La llegada de un frente frío débil y la elevada humedad favorecerán lluvias y chaparrones aislados en toda la provincia, sin cambios significativos en las temperaturas.
Desde este miércoles se prevé un aumento de la inestabilidad en toda la provincia, con jornadas marcadas por el calor, la elevada humedad y la probabilidad de lluvias y chaparrones aislados, según anticiparon desde el organismo dependiente del Ministerio de Ecología.
El miércoles se presentará con mucho calor, incremento de la humedad y mayor nubosidad. Hacia el final de la tarde se espera una ruptura de la estabilidad, con la aparición de chaparrones aislados típicos del verano. La masa de aire cálido y seco comenzará a ser desplazada por una atmósfera más inestable, favoreciendo el desarrollo de precipitaciones puntuales.
La inestabilidad continuará durante el jueves, con probabilidad de lluvias y chaparrones aislados en toda la provincia. La aproximación de un frente frío débil, combinada con la elevada humedad ambiente, generará condiciones propicias para fenómenos de distribución irregular, característicos de la temporada estival.

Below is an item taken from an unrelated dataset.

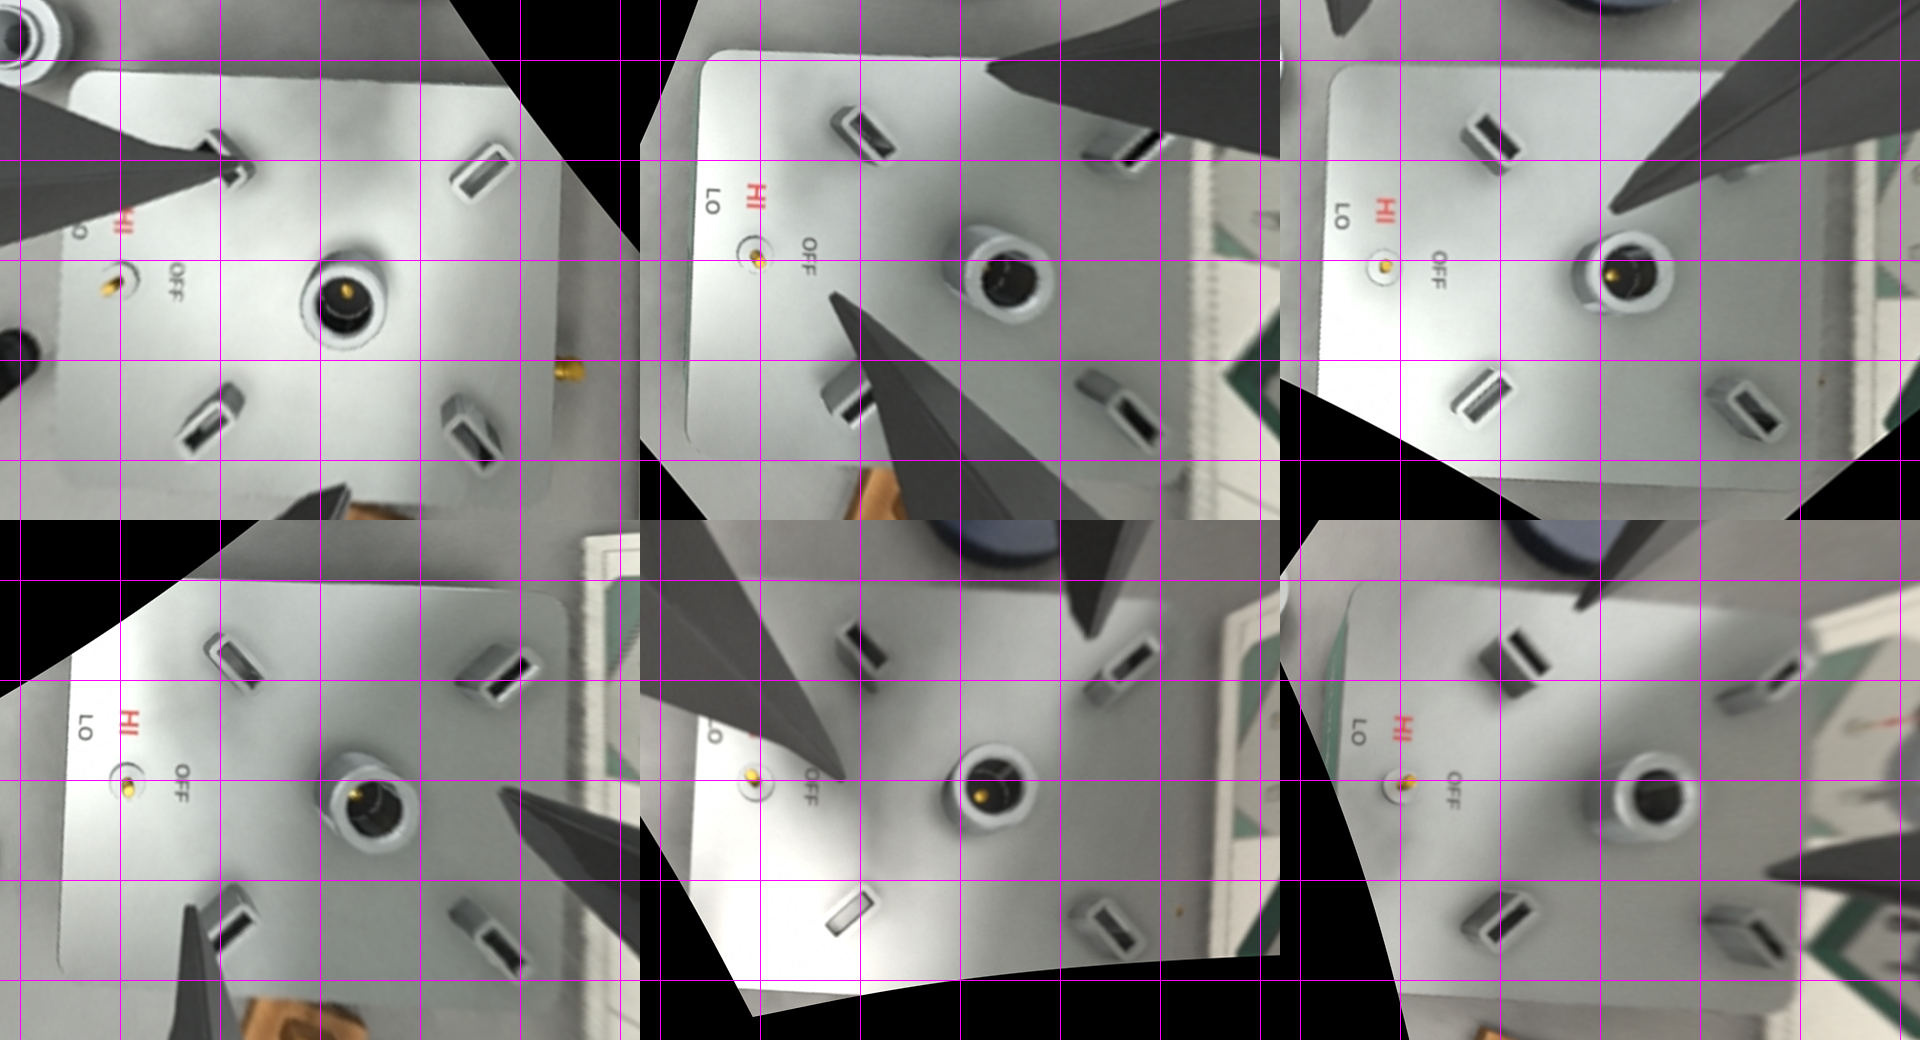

Para el viernes se prevé que las lluvias y tormentas se mantengan desde la mañana y el mediodía, mejorando hacia el final de la tarde. El avance del frente frío y el aporte de aire húmedo en niveles bajos favorecerán el desarrollo de celdas de tormenta de carácter local y aislado.
En cuanto a las temperaturas, no se esperan cambios significativos en los próximos días, por lo que el ambiente continuará siendo caluroso, indicaron desde el organismo provincial.